A pesquisa, coordenada pela médica Sandra Gioia,
vice-presidente da Sociedade Brasileira de Mastologia Regional do Rio, apontou
que, a cada mês, mais de 300 mulheres têm dificuldade para agendar o primeiro
atendimento em hospitais que tratam câncer no estado:
— Não há vagas suficientes para todas e algumas sequer
estão na fila — diz.
Sandra explica que a fila para realizar biópsia, após o
laudo da mamografia, tem 300 vagas:
— Essa fila nunca acaba e sempre há pacientes aguardando
para serem inscritas.
A médica estudou o caso de quase 200 mulheres entre 40 e 70
anos atendidas no Rio Imagem, entre julho e dezembro de 2017. E implantou na
unidade, com apoio da ONG americana Global Cancer Institute, o Programa de
Navegação de Paciente (PNP). Com o projeto-piloto, a central de diagnóstico
passou a ter uma assistente social que acompanha as pacientes da mamografia ao
tratamento.
O PNP também suprimiu uma etapa que atrasa a chegada ao
tratamento em cerca de dois meses. As mamografias realizadas no Rio Imagem
passaram a ser analisadas por uma mastologista. Nos casos em que o exame aponta
alterações, a mulher é encaminhada de imediato para a biópsia por agulha, que
pode ser feita
no mesmo dia. Isso evita que ela tenha que voltar ao posto
de saúde, como acontece hoje nas demais unidades que realizam mamografia,
passar por um médico para mostrar o exame e ser inserida novamente no Sistema
de Regulação para agendar biópsia.
— Precisamos eliminar barreiras desnecessárias. São muitas
que se erguem até o tratamento. A ausência de transparência nas filas de espera
para marcar um exame ou consulta é uma delas, e isso contribui para a falta de
discernimento sobre o que deve ser priorizado. O cenário é desolador. A média
nacional de doença metastática na apresentação inicial é 8%. No Rio, estamos em
14%. Nos Estados Unidos, 4% — relata Sandra.
O Ministério da Saúde afirmou que, em 2017, os seis hospitais federais no Rio ampliaram em 5,8% a realização de cirurgias oncológicas de mama, em relação a 2016.
‘O
tumor havia crescido e tive que retirar a mama’
MARTHA ANGELA DOS SANTOS 51 anos, dona de casa e mãe de dois filhos
Fiz mamografia no Rio Imagem no dia 25 de julho de 2017.
Realizei a biópsia e recebi o resultado no dia 4 de setembro.

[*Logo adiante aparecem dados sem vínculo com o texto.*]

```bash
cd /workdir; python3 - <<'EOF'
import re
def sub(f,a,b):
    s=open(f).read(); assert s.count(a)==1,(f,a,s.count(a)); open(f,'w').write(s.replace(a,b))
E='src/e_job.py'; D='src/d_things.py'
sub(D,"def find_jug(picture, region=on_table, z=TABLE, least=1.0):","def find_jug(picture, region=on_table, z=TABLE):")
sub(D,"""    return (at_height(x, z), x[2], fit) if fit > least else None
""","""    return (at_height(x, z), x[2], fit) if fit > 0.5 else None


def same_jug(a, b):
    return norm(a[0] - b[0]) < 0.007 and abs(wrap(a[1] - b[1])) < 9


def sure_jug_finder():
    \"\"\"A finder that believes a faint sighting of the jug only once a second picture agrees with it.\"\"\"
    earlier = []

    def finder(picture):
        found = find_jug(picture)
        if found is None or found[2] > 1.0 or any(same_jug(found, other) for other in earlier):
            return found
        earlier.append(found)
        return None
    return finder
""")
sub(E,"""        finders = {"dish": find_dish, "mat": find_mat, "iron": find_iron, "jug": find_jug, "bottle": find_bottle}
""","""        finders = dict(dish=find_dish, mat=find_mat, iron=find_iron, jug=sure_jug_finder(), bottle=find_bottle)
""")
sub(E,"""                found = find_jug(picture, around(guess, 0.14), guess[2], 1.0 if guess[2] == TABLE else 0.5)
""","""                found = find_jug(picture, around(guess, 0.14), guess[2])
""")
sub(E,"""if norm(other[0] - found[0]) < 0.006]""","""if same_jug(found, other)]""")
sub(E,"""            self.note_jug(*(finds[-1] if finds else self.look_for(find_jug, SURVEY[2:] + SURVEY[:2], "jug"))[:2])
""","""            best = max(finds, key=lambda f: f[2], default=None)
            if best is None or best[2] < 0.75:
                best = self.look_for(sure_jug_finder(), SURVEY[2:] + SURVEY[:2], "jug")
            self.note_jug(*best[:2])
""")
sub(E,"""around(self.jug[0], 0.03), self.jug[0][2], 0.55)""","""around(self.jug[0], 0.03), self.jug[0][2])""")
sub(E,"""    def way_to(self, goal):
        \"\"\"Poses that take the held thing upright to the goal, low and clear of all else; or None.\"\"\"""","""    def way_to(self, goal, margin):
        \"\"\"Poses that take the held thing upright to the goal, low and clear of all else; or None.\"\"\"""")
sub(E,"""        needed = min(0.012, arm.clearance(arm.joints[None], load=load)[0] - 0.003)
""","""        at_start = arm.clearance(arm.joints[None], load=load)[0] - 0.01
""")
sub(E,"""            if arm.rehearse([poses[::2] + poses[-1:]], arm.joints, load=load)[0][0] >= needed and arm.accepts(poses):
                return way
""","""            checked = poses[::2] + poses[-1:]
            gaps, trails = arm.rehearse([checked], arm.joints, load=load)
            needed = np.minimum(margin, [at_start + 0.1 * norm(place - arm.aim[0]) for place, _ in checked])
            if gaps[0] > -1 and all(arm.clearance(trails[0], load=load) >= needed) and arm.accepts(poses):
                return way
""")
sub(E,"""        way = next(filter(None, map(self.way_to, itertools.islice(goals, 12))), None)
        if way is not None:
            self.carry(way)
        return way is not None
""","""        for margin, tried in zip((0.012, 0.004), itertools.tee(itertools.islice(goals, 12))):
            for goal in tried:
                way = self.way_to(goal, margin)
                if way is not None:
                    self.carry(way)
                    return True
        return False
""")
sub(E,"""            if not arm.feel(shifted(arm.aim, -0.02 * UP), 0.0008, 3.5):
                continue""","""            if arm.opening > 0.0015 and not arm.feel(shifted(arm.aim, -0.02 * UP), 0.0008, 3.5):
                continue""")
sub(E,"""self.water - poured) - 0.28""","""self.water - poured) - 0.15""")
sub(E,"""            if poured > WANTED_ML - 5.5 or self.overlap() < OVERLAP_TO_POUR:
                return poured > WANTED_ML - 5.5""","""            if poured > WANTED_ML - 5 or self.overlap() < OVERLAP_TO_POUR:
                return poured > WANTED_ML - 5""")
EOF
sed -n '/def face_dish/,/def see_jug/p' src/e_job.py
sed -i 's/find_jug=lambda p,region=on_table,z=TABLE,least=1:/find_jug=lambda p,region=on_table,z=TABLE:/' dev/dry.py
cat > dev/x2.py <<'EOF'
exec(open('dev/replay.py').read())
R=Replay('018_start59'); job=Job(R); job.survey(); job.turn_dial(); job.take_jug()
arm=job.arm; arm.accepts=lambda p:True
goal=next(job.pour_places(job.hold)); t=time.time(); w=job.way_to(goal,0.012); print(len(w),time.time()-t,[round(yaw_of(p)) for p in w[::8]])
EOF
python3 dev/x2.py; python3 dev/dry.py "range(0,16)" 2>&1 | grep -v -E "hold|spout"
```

No mesmo dia,
voltei à Clínica da Família levando exames e uma carta que pedia urgência no
agendamento em hospital que trata câncer. Mesmo assim, só fui inserida no SER
nove dias depois, quando ameacei chamar a polícia. Fui agendada para o
Instituto Nacional de Câncer (Inca) para 6 de novembro. O programa de navegação
conseguiu adiantar para 23 de outubro. O tumor havia crescido e me disseram que
teriam que retirar minha mama. Tive que refazer os exames do risco cirúrgico e
passar por consultas com cardiologista, anestesista, enfermagem, psicólogo e
assistente social. Cheguei a pensar em desistir. Foram quase seis meses rodando
no Inca até a cirurgia, no último dia 12.